Артём медленно, будто через сопротивление, обернулся. Вера Полякова стояла, скрестив руки, и смотрела на него с выражением, в котором читалось полное торжество и язвительное удовольствие. Её рыжие волосы, выбившиеся из-под капюшона, казалось, искрились в свете гирлянд, отражая каждый мигающий огонёк. Диктофон в её руке по-прежнему мигал красным огоньком, с ненасытной жадностью фиксируя провал, сбой, беспомощность системы.
— Это не смешно, - сквозь стиснутые зубы произнёс Артём. Голос прозвучал хрипло, будто его горло сжали тисками. - Система зафиксировала внешнее блокирующее воздействие. Не сбой, не поломку. Кто-то намеренно, в реальном времени, защитил эту связь от разрыва. Как будто... как будто поставил на неё часового.
- О, какой ужас, - Вера сделала преувеличенно испуганное лицо, приложив руку к груди. — Значит, у вашего маньяка есть ещё и антивирус. Прогресс. Уже не кустарный гипнотизёр, а полноценный IT-специалист с магическим уклоном. Следующий шаг - запустит краудфандинг на новый способ калечить людей.
Артём игнорировал её, снова уставившись в планшет. Он запускал диагностику, пытаясь хотя бы прочитать сырые данные блокировки, получить хоть какую-то информацию о сигнатуре. Но данные были зашифрованы - нет, не зашифрованы. Они были искажены, превращены в кашу. Это напоминало не магический код, не руны или заклинательные последовательности, а скорее... органический шум. Хаотичные всплески, больше похожие на энцефалограмму во время эпилептического припадка или на сейсмограмму землетрясения. Что-то живое, неконтролируемое, дикое.
- Он не просто усилил желание, - пробормотал он, больше для себя, пытаясь осмыслить увиденное. - Он встроил в него защитный механизм. Самостоятельный, реактивный. Это... это уровень сложности, на который у нас в Институте даже теоретических наработок нет. Мы работаем с желаниями как с программами - пишем, отлаживаем, исправляем ошибки. А это... это как вирус, который мутирует и защищается. Живой.
Он не договорил. Потому что в этот момент парень пошевелился.

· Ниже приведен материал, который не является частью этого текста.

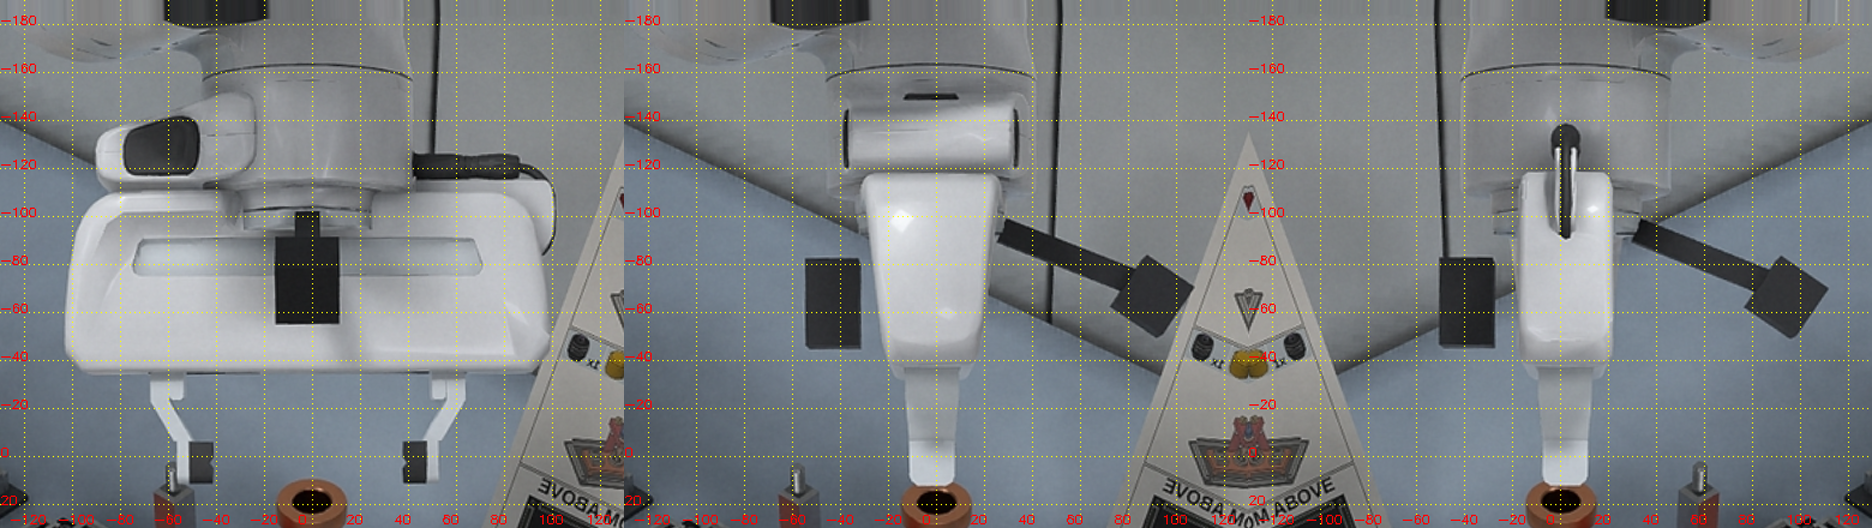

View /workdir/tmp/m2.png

Не так, как шевелятся люди, приходя в себя. Не как человек, который сбрасывает оцепенение, медленно возвращая контроль над конечностями. Его движение было резким, отрывистым, с чётко заданной траекторией - точно марионетки, у которой дёрнули за центральную нитку. Голова повернулась на сто восемьдесят градусов, механически, с лёгким, костным хрустом, который донёсся даже сквозь шум площади. Пустой, остекленевший взгляд, залитый отражением гирлянд, зафиксировался на Алёне. Не на Артёме, не на Вере - именно на ней. Потом заработали ноги.